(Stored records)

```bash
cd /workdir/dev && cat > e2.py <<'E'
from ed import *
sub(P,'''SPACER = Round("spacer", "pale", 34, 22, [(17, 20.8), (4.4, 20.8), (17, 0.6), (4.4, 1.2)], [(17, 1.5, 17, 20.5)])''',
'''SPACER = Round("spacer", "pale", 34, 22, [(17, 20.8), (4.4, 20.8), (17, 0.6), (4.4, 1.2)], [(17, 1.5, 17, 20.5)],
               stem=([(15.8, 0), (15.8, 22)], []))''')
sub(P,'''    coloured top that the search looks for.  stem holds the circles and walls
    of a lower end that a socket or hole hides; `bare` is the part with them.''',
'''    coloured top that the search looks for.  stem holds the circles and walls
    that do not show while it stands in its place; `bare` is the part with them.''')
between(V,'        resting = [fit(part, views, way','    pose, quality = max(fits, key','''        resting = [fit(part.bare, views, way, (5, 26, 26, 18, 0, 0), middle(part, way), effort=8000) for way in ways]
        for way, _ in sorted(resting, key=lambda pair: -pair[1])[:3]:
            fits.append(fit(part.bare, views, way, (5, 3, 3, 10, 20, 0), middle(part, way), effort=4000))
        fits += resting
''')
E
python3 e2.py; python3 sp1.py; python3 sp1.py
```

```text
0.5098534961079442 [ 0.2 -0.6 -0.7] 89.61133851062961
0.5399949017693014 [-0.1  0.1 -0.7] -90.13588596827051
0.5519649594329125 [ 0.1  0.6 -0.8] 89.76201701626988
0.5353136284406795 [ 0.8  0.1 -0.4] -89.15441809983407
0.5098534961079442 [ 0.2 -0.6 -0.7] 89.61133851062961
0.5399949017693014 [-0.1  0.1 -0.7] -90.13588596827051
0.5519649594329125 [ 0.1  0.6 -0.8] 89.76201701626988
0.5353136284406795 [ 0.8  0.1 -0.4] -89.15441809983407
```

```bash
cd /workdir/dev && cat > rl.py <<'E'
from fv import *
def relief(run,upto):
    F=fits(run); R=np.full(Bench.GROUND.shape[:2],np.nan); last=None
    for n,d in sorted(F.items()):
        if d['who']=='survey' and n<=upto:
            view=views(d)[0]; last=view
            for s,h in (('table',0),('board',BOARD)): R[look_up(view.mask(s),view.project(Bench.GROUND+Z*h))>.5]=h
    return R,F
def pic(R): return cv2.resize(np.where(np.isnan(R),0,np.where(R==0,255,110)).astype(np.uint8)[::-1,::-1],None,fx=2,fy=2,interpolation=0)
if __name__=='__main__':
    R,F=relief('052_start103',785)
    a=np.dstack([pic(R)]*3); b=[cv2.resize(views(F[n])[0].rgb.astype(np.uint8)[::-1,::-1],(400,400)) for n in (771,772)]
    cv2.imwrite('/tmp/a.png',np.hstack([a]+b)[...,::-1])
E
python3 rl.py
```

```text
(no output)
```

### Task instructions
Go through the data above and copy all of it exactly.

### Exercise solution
```bash
cd /workdir/dev && cat > e2.py <<'E'
from ed import *
sub(P,'''SPACER = Round("spacer", "pale", 34, 22, [(17, 20.8), (4.4, 20.8), (17, 0.6), (4.4, 1.2)], [(17, 1.5, 17, 20.5)])''',
'''SPACER = Round("spacer", "pale", 34, 22, [(17, 20.8), (4.4, 20.8), (17, 0.6), (4.4, 1.2)], [(17, 1.5, 17, 20.5)],
               stem=([(15.8, 0), (15.8, 22)], []))''')
sub(P,'''    coloured top that the search looks for.  stem holds the circles and walls
    of a lower end that a socket or hole hides; `bare` is the part with them.''',
'''    coloured top that the search looks for.  stem holds the circles and walls
    that do not show while it stands in its place; `bare` is the part with them.''')
between(V,'        resting = [fit(part, views, way','    pose, quality = max(fits, key','''        resting = [fit(part.bare, views, way, (5, 26, 26, 18, 0, 0), middle(part, way), effort=8000) for way in ways]
        for way, _ in sorted(resting, key=lambda pair: -pair[1])[:3]:
            fits.append(fit(part.bare, views, way, (5, 3, 3, 10, 20, 0), middle(part, way), effort=4000))
        fits += resting
''')
E
python3 e2.py; python3 sp1.py; python3 sp1.py
```

```text
0.5098534961079442 [ 0.2 -0.6 -0.7] 89.61133851062961
0.5399949017693014 [-0.1  0.1 -0.7] -90.13588596827051
0.5519649594329125 [ 0.1  0.6 -0.8] 89.76201701626988
0.5353136284406795 [ 0.8  0.1 -0.4] -89.15441809983407
0.5098534961079442 [ 0.2 -0.6 -0.7] 89.61133851062961
0.5399949017693014 [-0.1  0.1 -0.7] -90.13588596827051
0.5519649594329125 [ 0.1  0.6 -0.8] 89.76201701626988
0.5353136284406795 [ 0.8  0.1 -0.4] -89.15441809983407
```

```bash
cd /workdir/dev && cat > rl.py <<'E'
from fv import *
def relief(run,upto):
    F=fits(run); R=np.full(Bench.GROUND.shape[:2],np.nan); last=None
    for n,d in sorted(F.items()):
        if d['who']=='survey' and n<=upto:
            view=views(d)[0]; last=view
            for s,h in (('table',0),('board',BOARD)): R[look_up(view.mask(s),view.project(Bench.GROUND+Z*h))>.5]=h
    return R,F
def pic(R): return cv2.resize(np.where(np.isnan(R),0,np.where(R==0,255,110)).astype(np.uint8)[::-1,::-1],None,fx=2,fy=2,interpolation=0)
if __name__=='__main__':
    R,F=relief('052_start103',785)
    a=np.dstack([pic(R)]*3); b=[cv2.resize(views(F[n])[0].rgb.astype(np.uint8)[::-1,::-1],(400,400)) for n in (771,772)]
    cv2.imwrite('/tmp/a.png',np.hstack([a]+b)[...,::-1])
E
python3 rl.py
```

```text
(no output)
```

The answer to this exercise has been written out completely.